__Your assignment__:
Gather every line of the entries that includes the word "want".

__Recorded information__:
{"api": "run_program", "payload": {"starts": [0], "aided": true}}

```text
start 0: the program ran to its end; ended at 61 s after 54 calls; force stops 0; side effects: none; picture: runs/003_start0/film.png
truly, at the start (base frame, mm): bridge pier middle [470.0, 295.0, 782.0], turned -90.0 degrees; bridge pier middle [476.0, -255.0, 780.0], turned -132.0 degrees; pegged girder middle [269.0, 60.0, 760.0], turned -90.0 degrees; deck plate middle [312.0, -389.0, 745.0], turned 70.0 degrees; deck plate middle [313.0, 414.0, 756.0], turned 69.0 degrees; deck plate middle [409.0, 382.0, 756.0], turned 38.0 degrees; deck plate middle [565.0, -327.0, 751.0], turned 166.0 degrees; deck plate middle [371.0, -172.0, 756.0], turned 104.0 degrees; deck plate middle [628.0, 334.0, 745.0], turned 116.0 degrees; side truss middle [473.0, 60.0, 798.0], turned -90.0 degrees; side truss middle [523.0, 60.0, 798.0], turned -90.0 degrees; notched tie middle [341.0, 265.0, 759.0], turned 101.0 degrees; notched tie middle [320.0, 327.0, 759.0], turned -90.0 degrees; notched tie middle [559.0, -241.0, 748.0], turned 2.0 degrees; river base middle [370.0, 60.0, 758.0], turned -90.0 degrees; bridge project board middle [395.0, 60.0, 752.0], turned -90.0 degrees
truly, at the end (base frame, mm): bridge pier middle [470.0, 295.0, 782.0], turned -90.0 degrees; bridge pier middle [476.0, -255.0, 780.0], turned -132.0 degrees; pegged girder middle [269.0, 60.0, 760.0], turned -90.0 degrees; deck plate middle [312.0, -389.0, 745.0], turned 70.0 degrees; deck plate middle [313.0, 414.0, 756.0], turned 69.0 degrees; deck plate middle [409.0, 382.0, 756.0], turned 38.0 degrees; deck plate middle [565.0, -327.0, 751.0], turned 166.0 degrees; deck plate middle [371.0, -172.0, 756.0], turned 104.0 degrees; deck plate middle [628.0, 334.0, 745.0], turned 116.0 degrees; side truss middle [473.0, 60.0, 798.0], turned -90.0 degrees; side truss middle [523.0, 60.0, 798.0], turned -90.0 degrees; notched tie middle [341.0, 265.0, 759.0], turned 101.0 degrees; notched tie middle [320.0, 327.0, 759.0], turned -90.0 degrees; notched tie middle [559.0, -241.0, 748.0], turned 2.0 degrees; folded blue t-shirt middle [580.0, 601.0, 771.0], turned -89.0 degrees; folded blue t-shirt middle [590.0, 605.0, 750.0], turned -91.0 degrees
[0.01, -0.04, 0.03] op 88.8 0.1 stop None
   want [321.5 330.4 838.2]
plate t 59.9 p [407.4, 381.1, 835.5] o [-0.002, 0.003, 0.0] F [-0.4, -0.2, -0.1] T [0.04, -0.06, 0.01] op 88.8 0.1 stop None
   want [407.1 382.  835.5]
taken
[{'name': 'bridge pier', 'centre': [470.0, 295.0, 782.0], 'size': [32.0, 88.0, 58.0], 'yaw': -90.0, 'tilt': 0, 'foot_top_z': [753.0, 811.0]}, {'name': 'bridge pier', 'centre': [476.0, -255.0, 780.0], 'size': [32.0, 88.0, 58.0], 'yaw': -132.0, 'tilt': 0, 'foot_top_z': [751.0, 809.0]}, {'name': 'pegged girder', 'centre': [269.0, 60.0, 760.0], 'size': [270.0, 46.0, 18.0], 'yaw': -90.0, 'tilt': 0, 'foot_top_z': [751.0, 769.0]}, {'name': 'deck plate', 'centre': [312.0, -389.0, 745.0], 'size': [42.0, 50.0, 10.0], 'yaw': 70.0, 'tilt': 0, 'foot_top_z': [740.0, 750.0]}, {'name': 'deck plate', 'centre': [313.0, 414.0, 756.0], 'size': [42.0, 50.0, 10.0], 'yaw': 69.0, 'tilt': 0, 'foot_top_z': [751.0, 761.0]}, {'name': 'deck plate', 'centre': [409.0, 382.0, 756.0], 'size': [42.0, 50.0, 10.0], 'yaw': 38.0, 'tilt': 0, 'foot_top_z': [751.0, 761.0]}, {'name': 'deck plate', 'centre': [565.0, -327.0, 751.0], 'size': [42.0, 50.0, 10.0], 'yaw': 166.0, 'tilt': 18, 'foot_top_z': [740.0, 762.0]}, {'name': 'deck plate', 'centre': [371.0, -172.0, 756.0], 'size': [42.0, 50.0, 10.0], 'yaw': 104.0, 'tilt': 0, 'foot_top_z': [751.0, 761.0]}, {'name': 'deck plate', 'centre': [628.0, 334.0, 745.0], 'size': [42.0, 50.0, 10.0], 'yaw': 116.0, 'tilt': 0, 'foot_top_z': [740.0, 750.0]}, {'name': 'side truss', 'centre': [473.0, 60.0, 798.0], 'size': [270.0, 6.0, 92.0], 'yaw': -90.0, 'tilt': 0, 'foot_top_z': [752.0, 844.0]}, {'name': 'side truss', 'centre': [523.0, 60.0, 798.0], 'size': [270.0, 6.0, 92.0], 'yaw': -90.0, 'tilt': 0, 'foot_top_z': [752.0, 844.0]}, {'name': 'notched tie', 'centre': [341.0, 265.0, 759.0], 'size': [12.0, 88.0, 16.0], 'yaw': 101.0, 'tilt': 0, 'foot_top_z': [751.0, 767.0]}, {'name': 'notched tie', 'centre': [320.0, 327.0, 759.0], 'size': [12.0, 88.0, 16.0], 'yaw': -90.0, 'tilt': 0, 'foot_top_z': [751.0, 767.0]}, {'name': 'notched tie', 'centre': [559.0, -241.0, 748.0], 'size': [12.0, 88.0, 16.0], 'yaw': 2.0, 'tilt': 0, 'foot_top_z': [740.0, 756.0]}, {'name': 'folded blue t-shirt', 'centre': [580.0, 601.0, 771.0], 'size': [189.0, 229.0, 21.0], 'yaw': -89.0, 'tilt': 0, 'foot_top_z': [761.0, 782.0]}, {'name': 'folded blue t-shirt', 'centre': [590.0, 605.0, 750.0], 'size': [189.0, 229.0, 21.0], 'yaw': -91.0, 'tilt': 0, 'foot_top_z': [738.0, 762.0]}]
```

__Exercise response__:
   want [321.5 330.4 838.2]
   want [407.1 382.  835.5]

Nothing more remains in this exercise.